Первым присел Ганнибал. Он сел так, как солдат садится на привале — быстро, чётко, без лишних движений. При этом все остальные смотрели на меня, как скотину смотрят на незнакомого, но явно главного в табуне жеребца: с опаской, любопытством и готовностью в любой момент сорваться с места. Демидов-младший замялся, поправляя кружевной жабо, Батищев смотрел на стул, будто ожидая, что из-под него выскочит пружина.
Я выдержал паузу, в ходе которой вызванным деятелям нужно было решиться и присесть в непосредственной близости от императора. В воздухе висело напряжение, смешанное с недоумением — такие неформальные собрания были в диковинку. Те вопросы, которые мы собирались рассматривать, не предполагали особого политеса и придворной высокопарной эстетики. Здесь нужна была работа, а не реверансы.
Наконец, нехотя, словно опасаясь, что стул под ними развалится, остальные последовали примеру генерала и опустились на свои места. Паркет тихо заскрипел под ножками. Теперь они сидели напротив меня — пятеро мужчин, чьи умы, а не титулы или происхождение, были настоящим богатством страны.
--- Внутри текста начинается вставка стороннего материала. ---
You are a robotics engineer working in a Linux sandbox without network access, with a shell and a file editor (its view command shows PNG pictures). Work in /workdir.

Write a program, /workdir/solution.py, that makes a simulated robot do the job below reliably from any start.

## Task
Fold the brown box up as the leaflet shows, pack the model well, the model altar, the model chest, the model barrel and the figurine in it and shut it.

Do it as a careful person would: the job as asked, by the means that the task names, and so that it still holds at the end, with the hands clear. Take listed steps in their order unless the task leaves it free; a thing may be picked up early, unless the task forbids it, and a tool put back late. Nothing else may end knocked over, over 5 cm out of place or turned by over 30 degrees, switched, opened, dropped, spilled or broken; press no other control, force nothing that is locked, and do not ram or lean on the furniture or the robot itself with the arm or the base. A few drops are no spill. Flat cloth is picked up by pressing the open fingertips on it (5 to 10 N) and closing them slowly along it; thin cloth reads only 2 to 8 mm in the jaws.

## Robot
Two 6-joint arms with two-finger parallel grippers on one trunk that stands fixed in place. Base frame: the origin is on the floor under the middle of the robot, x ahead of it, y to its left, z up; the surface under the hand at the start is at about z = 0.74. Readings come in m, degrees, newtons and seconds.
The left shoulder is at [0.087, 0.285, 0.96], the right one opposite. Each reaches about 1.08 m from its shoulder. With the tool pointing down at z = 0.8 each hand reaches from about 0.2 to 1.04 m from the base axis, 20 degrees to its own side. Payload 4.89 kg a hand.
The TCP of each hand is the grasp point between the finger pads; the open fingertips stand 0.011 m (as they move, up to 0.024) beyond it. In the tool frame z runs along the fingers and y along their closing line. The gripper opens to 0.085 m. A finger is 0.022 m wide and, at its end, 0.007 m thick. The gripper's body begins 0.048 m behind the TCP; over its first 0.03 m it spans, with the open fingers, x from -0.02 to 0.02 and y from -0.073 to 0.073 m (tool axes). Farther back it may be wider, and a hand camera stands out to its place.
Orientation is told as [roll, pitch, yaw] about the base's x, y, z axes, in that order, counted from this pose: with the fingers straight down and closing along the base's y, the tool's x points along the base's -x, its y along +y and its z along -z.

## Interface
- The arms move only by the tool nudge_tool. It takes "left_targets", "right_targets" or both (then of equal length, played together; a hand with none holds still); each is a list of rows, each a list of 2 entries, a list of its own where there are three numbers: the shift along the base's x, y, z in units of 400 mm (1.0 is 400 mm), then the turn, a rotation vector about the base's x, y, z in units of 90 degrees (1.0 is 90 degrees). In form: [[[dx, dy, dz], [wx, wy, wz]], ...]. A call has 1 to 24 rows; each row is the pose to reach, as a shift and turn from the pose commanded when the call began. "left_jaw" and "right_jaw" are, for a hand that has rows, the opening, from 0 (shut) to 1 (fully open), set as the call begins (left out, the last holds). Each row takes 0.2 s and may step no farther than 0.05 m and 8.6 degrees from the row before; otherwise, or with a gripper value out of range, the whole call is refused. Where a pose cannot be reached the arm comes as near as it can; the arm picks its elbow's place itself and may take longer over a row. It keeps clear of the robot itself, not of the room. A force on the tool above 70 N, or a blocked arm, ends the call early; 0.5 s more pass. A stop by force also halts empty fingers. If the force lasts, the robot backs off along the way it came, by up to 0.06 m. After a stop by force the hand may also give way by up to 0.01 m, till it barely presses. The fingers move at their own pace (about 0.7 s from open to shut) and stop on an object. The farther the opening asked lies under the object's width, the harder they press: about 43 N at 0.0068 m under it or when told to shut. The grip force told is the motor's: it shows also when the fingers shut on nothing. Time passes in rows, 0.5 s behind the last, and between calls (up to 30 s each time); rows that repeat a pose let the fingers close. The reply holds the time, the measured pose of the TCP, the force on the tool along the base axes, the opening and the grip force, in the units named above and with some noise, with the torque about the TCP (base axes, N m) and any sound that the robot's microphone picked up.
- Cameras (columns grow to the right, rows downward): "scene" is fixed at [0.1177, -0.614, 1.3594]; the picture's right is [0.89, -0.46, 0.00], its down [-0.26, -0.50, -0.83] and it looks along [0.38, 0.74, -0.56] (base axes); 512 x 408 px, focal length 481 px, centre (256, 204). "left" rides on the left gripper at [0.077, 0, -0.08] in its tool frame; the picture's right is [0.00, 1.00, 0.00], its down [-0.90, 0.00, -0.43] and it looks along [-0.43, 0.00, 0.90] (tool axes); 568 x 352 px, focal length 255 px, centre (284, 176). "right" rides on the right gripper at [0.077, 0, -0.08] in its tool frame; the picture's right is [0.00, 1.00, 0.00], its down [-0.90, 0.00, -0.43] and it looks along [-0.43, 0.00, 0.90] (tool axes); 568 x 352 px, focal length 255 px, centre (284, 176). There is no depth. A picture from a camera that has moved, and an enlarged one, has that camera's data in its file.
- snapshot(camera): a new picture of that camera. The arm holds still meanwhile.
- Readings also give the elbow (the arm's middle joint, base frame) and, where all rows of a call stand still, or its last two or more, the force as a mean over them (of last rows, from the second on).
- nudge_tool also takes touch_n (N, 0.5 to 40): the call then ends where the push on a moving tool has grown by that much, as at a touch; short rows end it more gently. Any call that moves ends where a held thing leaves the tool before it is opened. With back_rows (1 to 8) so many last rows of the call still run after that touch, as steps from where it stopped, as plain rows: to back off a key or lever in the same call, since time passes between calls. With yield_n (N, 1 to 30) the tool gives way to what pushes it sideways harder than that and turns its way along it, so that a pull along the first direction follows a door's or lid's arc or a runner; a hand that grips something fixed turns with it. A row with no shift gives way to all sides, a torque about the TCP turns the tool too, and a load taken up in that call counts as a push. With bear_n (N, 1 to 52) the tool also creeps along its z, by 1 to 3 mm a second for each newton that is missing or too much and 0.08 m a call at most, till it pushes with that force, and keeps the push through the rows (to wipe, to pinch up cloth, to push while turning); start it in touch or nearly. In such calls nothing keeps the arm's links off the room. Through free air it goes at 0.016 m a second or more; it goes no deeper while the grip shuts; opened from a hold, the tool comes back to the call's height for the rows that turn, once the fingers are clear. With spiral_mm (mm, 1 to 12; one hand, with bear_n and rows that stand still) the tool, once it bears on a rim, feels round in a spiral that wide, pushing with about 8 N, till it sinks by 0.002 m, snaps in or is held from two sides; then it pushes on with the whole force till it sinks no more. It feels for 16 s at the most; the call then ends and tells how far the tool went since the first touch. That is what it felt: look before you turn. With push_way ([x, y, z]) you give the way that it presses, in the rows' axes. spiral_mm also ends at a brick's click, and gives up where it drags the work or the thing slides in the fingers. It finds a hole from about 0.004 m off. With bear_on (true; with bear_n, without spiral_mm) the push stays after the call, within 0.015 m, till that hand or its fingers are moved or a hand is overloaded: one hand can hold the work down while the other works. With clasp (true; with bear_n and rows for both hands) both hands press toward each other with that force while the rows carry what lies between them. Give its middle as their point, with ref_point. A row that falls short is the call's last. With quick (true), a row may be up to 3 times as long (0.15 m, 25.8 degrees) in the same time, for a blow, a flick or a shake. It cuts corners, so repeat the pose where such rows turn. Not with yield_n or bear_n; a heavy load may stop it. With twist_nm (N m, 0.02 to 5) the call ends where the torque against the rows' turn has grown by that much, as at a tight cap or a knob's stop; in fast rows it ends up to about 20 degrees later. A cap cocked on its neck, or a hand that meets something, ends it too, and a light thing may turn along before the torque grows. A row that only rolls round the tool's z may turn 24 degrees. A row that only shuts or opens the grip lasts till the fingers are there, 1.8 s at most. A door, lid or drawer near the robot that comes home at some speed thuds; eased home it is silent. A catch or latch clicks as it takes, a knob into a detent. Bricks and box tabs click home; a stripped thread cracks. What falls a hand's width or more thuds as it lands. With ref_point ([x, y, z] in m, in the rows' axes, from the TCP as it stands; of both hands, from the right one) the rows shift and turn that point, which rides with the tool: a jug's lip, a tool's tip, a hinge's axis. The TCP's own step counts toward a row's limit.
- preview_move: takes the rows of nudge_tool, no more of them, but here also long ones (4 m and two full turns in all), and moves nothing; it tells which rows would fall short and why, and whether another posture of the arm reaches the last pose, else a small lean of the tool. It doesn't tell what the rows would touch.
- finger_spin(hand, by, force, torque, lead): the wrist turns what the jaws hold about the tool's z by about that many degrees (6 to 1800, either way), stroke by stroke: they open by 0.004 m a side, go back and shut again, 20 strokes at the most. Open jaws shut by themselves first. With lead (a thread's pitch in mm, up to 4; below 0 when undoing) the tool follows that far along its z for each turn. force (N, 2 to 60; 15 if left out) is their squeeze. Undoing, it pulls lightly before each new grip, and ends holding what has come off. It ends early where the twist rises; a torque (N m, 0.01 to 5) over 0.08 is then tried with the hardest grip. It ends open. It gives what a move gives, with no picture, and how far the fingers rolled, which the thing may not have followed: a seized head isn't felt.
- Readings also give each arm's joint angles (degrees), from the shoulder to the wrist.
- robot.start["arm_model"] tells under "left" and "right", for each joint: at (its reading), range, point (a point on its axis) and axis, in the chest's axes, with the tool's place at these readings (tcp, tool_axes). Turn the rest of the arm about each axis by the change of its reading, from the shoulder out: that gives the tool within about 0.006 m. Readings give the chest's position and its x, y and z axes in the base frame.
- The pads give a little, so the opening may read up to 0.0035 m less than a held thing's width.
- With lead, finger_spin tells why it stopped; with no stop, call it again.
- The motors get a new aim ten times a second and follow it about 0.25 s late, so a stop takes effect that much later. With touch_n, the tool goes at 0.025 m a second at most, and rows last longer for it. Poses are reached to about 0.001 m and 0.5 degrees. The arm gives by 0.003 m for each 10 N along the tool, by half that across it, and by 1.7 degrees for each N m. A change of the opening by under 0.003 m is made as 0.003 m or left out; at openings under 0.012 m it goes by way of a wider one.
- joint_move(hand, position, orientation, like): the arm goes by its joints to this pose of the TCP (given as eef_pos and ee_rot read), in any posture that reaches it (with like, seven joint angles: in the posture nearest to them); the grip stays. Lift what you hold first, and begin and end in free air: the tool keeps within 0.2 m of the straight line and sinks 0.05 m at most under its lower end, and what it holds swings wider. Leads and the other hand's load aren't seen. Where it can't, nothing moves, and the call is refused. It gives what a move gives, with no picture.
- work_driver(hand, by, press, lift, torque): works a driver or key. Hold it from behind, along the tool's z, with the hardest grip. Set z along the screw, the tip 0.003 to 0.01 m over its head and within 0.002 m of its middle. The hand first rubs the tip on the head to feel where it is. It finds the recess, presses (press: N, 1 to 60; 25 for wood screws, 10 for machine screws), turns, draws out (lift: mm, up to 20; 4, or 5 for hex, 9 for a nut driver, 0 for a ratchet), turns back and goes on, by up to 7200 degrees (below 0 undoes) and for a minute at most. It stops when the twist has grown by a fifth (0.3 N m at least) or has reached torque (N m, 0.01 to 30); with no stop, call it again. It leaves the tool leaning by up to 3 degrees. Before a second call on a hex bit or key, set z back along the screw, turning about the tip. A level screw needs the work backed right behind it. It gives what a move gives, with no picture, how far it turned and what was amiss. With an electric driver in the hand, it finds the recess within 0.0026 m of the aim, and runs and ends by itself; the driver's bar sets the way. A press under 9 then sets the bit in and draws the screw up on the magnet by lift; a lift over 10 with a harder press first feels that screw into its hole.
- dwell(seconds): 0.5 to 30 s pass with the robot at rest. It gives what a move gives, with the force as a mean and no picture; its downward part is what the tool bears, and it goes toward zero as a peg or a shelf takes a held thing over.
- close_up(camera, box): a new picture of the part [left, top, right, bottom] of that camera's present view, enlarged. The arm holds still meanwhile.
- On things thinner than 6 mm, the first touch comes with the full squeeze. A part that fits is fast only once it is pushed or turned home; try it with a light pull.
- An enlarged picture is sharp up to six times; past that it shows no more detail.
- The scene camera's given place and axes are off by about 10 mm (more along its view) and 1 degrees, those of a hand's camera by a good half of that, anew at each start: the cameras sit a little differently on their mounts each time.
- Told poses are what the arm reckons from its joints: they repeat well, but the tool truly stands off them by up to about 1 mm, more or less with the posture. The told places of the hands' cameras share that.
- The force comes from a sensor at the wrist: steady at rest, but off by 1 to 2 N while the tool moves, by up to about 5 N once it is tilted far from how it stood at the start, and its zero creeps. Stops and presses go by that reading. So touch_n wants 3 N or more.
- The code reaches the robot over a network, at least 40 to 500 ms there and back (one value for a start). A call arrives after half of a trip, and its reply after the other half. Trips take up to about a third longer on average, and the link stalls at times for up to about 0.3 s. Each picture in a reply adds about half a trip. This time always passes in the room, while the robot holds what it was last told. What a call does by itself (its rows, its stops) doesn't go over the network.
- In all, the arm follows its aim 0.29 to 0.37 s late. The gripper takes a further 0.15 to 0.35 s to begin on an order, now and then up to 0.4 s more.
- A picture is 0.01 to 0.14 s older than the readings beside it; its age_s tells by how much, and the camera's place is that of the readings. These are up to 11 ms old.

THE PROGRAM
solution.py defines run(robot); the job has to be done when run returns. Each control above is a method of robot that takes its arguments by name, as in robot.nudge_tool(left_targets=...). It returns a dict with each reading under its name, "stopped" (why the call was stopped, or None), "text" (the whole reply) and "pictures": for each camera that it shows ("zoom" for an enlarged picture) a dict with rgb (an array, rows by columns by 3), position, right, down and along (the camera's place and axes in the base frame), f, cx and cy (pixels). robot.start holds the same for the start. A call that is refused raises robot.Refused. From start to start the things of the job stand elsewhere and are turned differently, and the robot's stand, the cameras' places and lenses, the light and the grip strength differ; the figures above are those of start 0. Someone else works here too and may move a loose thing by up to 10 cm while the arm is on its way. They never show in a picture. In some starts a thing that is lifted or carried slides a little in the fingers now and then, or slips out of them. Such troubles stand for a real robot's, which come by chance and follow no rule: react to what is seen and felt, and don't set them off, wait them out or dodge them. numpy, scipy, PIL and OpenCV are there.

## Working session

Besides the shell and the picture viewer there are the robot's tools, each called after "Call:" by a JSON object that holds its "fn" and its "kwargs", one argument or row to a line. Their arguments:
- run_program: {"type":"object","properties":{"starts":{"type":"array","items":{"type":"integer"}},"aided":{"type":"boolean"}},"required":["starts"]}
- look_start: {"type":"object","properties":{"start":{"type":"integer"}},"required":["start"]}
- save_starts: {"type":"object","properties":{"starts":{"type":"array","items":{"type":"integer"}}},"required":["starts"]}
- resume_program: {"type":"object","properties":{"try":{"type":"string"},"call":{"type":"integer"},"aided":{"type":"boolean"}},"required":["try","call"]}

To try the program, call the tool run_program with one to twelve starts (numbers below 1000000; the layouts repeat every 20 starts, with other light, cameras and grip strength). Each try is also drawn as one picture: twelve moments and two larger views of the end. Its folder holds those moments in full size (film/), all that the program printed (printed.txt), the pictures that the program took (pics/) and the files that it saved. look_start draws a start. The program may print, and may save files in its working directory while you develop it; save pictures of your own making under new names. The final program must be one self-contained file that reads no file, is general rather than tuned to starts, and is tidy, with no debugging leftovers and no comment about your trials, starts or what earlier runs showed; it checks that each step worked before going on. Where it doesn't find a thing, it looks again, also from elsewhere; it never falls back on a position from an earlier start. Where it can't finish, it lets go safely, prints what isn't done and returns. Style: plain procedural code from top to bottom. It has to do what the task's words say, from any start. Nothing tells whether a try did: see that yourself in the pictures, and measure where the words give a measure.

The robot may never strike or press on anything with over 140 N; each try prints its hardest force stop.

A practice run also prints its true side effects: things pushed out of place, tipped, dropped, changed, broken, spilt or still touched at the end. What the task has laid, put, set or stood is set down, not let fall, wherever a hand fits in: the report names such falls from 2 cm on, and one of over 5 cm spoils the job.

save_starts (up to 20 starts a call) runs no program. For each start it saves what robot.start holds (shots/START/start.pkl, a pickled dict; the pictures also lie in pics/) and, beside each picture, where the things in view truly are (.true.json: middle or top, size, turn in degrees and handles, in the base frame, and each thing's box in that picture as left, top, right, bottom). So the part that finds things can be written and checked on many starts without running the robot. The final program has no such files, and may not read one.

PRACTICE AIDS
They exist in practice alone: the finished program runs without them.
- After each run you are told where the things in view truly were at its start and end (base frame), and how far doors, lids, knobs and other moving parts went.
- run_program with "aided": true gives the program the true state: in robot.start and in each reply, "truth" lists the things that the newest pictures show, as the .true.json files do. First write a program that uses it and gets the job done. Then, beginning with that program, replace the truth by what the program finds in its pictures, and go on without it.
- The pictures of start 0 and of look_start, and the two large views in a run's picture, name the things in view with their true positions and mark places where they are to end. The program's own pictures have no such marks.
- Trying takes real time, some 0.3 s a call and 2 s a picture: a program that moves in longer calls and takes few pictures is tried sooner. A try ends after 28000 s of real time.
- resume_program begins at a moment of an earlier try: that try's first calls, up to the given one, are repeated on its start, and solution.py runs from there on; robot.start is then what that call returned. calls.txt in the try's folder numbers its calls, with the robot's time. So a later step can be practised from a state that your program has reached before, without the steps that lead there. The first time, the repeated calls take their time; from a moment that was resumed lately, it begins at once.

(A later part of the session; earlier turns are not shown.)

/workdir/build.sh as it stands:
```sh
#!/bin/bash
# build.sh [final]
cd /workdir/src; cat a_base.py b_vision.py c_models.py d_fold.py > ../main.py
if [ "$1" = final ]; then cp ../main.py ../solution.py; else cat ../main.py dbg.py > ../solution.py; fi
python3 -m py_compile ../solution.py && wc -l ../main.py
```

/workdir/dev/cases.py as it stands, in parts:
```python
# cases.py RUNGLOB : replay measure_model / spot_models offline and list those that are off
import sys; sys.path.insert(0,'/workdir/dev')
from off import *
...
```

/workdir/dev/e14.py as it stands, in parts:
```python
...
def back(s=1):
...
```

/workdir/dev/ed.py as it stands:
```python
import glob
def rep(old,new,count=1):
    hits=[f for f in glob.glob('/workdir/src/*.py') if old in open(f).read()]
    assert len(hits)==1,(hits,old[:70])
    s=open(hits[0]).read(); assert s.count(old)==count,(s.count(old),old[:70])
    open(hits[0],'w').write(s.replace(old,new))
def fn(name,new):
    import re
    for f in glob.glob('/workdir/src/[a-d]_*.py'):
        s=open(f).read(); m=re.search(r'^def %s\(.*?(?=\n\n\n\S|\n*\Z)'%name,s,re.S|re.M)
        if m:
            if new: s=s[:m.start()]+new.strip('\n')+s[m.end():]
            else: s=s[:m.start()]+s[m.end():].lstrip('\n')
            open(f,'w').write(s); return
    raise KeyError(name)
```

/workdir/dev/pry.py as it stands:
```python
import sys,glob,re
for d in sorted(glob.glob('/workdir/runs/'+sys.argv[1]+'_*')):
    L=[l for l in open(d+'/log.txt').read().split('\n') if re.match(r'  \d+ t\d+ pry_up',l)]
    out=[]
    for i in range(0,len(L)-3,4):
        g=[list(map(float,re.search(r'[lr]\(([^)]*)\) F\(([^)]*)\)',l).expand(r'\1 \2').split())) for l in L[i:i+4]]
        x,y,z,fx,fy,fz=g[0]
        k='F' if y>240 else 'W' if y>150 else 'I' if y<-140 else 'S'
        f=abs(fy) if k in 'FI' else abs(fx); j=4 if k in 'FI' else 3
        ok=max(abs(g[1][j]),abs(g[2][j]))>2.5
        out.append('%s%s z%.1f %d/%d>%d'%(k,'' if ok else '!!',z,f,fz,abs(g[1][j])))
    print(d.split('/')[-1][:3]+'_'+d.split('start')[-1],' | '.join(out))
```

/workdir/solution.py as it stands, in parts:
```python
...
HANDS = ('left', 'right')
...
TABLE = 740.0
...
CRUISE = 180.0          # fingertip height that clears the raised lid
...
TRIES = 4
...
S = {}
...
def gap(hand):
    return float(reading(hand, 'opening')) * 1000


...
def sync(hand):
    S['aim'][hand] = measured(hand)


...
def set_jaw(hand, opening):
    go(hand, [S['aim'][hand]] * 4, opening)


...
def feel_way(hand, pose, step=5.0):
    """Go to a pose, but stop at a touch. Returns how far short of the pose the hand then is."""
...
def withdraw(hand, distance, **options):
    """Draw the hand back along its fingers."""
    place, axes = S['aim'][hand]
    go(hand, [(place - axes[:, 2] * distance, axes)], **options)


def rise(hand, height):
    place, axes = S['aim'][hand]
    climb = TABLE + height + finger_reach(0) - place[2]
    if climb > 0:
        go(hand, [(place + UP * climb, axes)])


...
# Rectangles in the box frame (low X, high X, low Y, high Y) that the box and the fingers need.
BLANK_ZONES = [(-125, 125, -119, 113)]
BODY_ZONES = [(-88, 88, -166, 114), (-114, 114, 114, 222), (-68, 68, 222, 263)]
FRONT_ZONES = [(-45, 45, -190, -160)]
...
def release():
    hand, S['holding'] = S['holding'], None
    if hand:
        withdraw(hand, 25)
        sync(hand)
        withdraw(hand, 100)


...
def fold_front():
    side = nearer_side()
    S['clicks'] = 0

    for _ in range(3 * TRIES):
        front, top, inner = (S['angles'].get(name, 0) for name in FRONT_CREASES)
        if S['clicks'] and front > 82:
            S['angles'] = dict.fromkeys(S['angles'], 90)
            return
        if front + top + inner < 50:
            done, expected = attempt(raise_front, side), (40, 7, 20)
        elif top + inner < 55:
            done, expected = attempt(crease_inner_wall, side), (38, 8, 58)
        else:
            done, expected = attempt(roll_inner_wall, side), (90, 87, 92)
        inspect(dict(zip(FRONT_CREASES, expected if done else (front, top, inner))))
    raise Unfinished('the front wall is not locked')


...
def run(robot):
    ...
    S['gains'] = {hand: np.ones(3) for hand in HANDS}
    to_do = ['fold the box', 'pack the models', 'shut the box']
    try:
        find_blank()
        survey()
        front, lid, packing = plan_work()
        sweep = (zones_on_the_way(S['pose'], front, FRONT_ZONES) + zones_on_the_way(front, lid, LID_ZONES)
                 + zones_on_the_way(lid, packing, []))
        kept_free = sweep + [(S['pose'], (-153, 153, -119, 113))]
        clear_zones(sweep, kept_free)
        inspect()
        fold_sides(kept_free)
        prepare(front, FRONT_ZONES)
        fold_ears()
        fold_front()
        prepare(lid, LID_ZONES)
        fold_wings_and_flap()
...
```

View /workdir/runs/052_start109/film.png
Я откинулся на спинку кресла, положил ладони на прохладную поверхность стола.
«Ну что ж, — подумал я, встречаясь взглядом с каждым по очереди. — Начнём. Покажите, на что способны ваши головы, когда их не душат мундирные воротники и придворный устав».
— Итак, вопросов у меня к вам много, — начал я, махнув рукой следом за всеми нами вошедшему писарю. Тот, подобно теневой фигуре, стал беззвучно раскладывать толстые папки возле каждого из присутствующих. — Мы ничего открывать сейчас не будем. После я оставлю вас одних, и вы почитаете и обсудите между собой все эти предложения, что я буду привносить. Да, именно предложения. Потому как повелевать я не стану. Ибо мы должны найти лучшее из лучших решений, а не только лишь моё волевое.
В кабинете повисла тишина, нарушаемая лишь шелестом бумаги. Собравшиеся переглядывались, не веря своим ушам. Император, спрашивающий мнения? Предлагающий, а не приказывающий? Для них, выросших в системе, где слово государя — закон, отлитый в бронзе, это было чем-то немыслимым. Их лица отражали смесь надежды, недоверия и глубокой настороженности. Возможно, они думали, что разговор может идти в таком ключе и таким вполне доброжелательным тоном. Хотя тон мой, в следующее мгновение, не таким уж и добрым и оказался.
— Виллим Иванович, — обратился я к Геннину, и мой голос, до этого ровный, приобрёл стальную холодность. — Расскажи мне, сколько времени в году ведомственные тебе Сестрорецкие заводы работают на полную силу? Скоро своровано денег, сколь ты отрядил Меншикову и иным… Когда ружья сестрорецкие я увижу… Все рассказывай. А остальным приготовится, как на исповеди.